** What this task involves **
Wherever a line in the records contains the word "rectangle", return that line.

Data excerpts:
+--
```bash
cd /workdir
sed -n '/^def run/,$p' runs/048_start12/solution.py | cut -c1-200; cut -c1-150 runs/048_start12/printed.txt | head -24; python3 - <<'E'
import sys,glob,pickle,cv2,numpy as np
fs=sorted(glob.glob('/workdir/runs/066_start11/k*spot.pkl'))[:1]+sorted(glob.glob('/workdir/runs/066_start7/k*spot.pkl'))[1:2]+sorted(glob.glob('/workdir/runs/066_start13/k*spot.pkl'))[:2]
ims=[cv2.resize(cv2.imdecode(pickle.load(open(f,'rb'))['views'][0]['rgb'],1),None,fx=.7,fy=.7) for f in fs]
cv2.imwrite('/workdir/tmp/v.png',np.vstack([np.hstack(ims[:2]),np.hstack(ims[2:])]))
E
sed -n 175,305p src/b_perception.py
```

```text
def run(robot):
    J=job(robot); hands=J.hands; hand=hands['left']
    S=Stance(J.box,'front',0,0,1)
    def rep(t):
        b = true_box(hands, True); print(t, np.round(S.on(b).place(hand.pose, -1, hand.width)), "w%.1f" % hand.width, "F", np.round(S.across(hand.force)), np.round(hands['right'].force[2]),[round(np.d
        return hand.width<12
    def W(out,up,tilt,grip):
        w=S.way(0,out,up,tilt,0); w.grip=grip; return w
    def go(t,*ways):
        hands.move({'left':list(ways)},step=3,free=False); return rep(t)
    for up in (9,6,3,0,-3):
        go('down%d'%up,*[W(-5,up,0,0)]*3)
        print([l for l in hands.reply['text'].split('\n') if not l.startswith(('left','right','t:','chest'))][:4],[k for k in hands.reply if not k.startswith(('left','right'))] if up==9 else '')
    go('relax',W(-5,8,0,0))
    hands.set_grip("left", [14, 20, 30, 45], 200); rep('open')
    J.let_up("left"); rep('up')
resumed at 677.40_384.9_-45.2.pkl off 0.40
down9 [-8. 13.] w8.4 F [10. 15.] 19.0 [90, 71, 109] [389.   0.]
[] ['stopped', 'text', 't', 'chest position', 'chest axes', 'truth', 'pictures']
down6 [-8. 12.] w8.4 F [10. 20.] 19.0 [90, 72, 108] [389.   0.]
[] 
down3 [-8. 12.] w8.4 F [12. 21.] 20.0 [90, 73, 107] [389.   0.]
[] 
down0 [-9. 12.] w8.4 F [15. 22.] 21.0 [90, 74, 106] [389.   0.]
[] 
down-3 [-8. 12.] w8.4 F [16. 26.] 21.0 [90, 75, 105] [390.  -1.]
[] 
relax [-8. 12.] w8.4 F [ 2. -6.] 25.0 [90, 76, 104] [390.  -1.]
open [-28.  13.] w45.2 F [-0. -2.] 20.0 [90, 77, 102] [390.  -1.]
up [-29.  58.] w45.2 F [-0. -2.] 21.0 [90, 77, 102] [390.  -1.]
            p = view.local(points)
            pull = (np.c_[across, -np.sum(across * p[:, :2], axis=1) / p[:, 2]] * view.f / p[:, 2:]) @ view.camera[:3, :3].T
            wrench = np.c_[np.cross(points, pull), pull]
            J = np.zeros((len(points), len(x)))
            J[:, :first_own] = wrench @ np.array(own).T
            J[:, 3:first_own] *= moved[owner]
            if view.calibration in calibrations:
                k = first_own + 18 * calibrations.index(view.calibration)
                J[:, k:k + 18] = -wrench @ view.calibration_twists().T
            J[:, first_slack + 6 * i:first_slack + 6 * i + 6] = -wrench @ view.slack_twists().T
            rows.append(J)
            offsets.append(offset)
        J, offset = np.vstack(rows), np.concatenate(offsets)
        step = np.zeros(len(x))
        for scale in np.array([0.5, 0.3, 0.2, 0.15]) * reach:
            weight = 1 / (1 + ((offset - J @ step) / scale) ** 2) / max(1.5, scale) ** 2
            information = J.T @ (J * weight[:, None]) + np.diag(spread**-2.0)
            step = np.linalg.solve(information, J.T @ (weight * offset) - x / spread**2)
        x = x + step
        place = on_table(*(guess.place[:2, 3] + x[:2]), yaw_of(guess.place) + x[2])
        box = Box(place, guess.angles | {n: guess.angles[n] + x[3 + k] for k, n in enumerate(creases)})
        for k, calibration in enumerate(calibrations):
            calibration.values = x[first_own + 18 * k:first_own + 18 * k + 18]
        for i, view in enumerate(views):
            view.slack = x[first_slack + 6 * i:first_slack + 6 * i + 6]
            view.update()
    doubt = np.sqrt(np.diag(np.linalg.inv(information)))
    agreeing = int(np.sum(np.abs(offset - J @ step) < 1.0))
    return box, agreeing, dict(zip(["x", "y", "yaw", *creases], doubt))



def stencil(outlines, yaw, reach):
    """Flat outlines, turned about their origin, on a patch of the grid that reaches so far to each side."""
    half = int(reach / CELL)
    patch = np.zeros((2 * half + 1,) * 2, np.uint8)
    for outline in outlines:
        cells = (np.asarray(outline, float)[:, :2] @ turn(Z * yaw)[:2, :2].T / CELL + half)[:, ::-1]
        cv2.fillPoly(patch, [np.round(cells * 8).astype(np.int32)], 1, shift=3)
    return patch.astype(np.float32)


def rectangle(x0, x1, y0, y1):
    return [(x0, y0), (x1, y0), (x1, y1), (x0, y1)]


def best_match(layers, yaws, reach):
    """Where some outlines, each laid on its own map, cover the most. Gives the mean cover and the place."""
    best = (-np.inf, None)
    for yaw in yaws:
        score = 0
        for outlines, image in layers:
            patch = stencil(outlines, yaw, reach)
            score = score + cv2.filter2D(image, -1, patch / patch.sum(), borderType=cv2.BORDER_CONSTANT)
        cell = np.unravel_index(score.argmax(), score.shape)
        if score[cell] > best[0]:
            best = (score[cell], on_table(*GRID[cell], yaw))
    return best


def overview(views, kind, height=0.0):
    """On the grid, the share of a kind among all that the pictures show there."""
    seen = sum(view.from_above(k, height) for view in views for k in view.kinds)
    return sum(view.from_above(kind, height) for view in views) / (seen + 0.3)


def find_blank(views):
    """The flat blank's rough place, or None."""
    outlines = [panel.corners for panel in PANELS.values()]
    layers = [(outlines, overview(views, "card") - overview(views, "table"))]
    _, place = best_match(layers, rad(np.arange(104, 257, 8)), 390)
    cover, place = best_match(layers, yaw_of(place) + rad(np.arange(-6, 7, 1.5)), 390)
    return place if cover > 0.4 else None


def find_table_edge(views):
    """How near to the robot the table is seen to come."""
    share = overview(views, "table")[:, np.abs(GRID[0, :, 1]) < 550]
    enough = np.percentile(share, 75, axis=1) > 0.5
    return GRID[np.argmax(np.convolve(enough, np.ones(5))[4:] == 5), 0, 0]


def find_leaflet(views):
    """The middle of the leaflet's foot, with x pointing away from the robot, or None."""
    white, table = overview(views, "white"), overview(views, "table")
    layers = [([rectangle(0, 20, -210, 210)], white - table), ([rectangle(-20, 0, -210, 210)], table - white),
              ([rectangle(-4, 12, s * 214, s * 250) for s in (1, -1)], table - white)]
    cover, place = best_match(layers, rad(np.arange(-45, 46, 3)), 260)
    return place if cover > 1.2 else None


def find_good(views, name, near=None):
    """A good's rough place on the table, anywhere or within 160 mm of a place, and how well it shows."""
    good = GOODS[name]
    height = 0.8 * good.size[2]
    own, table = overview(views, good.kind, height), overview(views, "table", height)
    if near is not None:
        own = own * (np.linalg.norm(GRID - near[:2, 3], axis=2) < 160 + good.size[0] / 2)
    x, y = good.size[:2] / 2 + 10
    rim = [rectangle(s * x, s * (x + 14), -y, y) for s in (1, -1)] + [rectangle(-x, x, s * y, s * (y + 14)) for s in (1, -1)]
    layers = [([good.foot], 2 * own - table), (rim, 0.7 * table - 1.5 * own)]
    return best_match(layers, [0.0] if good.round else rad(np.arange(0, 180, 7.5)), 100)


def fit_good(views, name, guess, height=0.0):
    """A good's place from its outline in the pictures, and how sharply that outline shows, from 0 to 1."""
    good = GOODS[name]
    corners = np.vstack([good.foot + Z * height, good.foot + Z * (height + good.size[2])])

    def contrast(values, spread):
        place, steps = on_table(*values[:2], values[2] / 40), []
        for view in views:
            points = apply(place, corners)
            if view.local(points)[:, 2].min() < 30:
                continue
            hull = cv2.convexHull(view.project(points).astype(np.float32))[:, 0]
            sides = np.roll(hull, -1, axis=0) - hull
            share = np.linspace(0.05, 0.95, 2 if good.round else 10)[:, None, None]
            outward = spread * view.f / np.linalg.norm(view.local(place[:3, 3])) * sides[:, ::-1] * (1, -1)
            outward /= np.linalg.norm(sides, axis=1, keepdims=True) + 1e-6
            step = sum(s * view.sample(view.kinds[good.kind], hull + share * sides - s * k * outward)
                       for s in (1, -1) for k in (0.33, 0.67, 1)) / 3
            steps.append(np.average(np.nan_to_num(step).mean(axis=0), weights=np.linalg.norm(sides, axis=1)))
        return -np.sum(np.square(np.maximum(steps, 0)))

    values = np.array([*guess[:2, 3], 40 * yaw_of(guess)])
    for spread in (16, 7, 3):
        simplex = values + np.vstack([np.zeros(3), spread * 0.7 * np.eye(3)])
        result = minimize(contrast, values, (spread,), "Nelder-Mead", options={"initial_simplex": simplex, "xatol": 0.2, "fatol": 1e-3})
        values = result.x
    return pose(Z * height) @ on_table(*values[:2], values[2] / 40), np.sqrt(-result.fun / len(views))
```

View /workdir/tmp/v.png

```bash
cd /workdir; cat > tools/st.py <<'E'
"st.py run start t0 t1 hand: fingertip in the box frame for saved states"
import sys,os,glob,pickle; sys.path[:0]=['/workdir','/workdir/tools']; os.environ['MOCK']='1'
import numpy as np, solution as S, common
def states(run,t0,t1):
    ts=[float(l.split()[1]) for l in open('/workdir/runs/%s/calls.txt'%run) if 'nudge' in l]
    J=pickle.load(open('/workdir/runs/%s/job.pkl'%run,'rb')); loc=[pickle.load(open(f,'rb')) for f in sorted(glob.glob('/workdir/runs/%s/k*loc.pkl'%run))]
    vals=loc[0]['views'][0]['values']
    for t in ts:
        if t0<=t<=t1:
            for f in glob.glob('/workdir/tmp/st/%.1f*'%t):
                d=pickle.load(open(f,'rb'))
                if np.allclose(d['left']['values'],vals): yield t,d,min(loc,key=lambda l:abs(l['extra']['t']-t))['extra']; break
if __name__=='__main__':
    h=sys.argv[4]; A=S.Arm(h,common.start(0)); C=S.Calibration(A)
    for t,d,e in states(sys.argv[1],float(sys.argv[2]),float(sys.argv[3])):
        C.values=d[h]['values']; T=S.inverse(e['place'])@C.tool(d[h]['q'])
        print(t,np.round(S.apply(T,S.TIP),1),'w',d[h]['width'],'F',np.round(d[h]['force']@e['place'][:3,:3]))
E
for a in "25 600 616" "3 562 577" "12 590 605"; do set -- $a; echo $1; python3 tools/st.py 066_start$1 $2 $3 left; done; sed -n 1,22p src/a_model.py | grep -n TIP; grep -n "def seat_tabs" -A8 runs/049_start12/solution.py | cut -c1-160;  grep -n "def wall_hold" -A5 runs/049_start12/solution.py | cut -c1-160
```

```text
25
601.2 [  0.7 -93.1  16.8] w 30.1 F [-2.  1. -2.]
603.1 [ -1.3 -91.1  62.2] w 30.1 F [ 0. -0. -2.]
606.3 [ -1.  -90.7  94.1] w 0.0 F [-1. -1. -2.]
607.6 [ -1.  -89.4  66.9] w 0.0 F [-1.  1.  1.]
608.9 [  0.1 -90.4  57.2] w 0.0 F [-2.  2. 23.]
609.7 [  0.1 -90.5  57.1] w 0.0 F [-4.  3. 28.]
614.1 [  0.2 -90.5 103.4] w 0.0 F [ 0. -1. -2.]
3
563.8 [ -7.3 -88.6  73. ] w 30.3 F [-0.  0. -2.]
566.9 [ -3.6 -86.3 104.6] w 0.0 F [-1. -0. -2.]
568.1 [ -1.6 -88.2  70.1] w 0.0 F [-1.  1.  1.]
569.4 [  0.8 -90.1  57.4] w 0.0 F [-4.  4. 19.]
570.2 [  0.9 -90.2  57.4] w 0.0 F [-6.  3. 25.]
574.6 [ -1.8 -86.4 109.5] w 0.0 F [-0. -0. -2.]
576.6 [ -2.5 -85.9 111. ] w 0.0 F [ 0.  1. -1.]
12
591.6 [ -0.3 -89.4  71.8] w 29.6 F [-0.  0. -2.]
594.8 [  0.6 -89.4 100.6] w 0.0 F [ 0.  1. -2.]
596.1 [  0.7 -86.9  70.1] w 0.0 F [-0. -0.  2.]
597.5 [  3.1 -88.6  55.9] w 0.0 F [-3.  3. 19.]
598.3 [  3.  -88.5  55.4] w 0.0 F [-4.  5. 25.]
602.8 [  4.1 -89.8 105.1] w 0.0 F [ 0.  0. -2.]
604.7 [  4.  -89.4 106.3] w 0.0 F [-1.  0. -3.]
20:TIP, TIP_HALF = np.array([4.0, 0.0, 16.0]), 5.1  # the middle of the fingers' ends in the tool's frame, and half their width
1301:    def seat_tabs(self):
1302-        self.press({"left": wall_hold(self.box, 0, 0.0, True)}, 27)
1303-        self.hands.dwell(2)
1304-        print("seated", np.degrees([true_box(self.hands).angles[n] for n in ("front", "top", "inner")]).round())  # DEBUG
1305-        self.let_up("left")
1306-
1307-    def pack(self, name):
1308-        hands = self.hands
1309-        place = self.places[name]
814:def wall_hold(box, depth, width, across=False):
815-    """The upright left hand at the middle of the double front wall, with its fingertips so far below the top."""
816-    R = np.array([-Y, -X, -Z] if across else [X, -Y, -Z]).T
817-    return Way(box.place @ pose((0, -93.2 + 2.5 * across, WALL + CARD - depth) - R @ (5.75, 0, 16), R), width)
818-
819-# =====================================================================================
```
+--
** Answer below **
def rectangle(x0, x1, y0, y1):
    layers = [([rectangle(0, 20, -210, 210)], white - table), ([rectangle(-20, 0, -210, 210)], table - white),
              ([rectangle(-4, 12, s * 214, s * 250) for s in (1, -1)], table - white)]
    rim = [rectangle(s * x, s * (x + 14), -y, y) for s in (1, -1)] + [rectangle(-x, x, s * y, s * (y + 14)) for s in (1, -1)]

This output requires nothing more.